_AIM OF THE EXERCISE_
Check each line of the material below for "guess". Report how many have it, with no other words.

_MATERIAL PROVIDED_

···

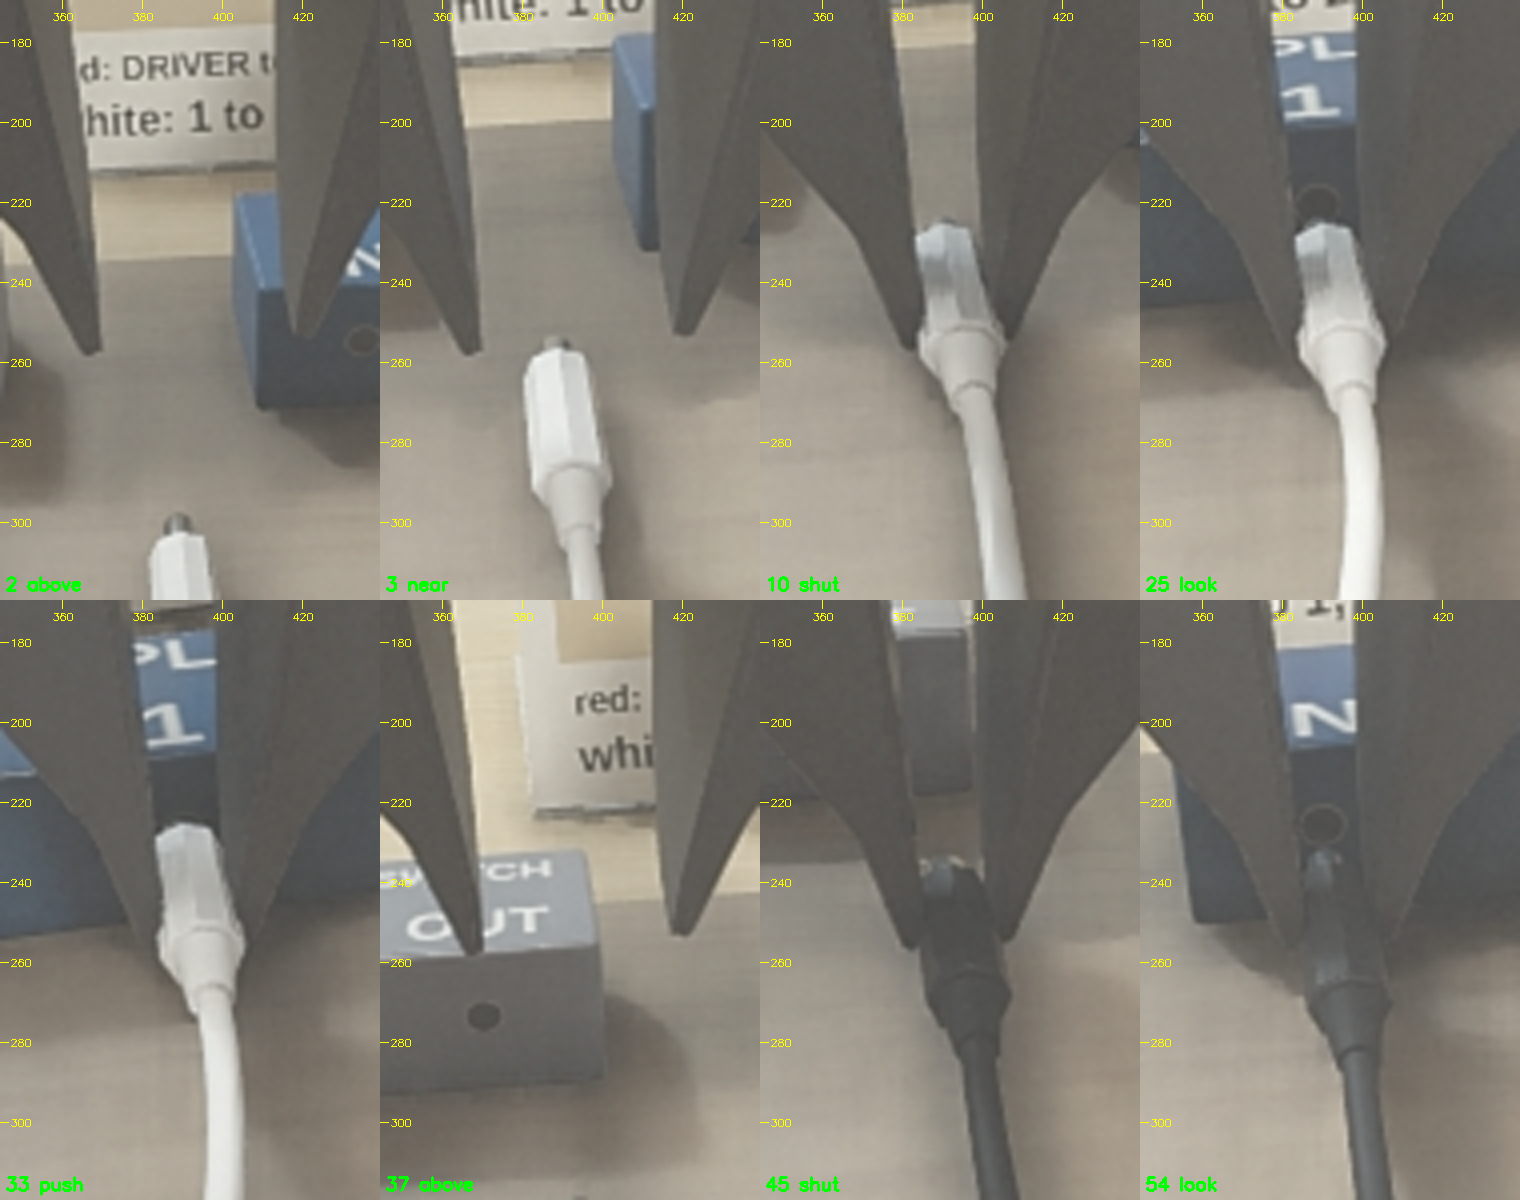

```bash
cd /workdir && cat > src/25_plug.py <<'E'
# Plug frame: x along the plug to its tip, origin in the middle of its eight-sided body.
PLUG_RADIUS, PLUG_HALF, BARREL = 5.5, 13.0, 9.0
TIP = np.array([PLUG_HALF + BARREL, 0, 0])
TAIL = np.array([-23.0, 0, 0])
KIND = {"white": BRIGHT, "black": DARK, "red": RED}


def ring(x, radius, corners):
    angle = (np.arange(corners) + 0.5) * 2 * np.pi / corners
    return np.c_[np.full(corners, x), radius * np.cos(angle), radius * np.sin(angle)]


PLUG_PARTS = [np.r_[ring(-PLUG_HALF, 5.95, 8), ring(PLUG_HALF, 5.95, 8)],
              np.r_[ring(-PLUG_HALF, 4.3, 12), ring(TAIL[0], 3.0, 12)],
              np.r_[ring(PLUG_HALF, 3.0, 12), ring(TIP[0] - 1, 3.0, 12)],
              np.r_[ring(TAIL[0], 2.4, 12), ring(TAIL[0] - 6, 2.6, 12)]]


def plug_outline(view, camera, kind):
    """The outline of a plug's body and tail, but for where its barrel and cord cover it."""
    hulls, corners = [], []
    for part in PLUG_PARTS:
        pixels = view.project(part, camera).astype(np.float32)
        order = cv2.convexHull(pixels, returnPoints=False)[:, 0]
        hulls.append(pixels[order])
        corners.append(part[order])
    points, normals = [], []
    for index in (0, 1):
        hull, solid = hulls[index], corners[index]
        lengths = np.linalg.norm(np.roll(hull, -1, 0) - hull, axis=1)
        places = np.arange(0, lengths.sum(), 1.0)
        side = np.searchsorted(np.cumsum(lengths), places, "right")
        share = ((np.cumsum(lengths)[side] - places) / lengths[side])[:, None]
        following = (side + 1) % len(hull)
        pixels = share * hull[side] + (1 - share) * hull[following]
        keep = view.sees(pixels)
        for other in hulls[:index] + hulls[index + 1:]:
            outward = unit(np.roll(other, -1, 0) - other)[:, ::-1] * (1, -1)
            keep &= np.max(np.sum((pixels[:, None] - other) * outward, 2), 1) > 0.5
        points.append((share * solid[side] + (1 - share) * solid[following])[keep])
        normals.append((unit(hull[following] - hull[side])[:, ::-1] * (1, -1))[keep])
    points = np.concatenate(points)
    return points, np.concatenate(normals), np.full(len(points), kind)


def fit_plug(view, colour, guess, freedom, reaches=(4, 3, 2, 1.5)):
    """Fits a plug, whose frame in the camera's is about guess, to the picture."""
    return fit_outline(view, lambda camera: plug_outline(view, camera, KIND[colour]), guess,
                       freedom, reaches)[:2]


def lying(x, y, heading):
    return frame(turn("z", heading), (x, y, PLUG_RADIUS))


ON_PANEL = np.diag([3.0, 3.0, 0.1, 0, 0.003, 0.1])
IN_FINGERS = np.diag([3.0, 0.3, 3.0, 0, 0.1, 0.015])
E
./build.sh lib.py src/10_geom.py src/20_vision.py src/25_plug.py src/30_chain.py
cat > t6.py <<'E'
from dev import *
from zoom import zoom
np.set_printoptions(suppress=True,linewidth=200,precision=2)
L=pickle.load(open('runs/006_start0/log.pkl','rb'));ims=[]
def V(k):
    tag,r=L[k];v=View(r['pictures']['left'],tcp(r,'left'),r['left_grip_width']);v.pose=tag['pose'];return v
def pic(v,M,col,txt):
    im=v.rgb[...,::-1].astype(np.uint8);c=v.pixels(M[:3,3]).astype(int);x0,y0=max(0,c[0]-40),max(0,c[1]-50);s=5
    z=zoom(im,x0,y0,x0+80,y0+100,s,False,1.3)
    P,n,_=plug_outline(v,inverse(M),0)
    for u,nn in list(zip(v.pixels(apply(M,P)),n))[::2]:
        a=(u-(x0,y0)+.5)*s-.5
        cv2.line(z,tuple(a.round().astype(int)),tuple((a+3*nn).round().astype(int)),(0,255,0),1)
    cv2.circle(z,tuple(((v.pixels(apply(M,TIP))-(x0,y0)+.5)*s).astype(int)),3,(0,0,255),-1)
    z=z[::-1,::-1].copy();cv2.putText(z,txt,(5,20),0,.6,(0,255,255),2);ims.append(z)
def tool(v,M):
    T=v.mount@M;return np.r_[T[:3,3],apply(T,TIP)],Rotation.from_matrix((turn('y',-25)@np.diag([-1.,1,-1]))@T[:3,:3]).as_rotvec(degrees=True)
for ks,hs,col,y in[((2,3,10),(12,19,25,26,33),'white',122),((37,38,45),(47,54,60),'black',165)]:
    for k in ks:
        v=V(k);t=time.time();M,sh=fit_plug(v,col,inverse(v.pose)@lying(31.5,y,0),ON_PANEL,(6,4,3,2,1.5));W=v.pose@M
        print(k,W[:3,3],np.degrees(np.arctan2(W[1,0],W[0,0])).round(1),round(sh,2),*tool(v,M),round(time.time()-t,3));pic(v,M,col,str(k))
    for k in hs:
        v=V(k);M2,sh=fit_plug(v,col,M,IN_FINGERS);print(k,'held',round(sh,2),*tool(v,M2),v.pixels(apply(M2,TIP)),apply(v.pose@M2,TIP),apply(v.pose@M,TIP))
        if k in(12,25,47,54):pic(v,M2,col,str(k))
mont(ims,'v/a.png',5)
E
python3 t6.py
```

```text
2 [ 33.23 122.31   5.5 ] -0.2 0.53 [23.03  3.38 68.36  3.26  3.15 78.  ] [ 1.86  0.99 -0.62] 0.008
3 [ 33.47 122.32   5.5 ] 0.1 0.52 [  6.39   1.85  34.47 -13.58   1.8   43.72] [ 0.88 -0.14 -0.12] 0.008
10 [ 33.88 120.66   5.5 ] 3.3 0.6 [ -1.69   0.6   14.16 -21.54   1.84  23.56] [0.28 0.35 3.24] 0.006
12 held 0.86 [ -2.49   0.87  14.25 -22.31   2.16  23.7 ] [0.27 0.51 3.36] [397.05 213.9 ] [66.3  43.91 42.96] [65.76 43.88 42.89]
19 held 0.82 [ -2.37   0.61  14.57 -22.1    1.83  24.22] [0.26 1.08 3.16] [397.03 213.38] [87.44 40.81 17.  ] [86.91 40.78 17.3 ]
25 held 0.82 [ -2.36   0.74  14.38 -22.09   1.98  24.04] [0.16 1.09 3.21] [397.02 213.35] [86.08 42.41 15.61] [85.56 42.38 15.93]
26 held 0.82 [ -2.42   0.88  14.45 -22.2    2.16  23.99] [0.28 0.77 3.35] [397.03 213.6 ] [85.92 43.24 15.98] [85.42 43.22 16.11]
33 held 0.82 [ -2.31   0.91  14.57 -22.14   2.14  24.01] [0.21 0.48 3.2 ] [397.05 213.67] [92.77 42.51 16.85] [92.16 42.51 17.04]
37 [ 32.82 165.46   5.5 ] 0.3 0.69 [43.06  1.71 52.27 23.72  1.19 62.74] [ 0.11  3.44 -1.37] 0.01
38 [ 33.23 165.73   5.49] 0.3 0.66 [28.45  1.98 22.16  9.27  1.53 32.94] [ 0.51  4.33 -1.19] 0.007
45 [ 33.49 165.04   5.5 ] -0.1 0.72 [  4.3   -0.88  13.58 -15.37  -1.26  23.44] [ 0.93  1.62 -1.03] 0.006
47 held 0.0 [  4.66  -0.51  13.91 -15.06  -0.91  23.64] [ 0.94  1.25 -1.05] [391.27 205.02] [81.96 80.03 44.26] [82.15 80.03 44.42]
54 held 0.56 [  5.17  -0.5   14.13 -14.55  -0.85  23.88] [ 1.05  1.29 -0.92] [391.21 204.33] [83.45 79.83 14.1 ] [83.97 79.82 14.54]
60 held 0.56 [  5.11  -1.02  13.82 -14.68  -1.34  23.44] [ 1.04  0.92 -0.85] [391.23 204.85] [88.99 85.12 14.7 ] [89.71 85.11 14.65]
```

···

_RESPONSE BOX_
3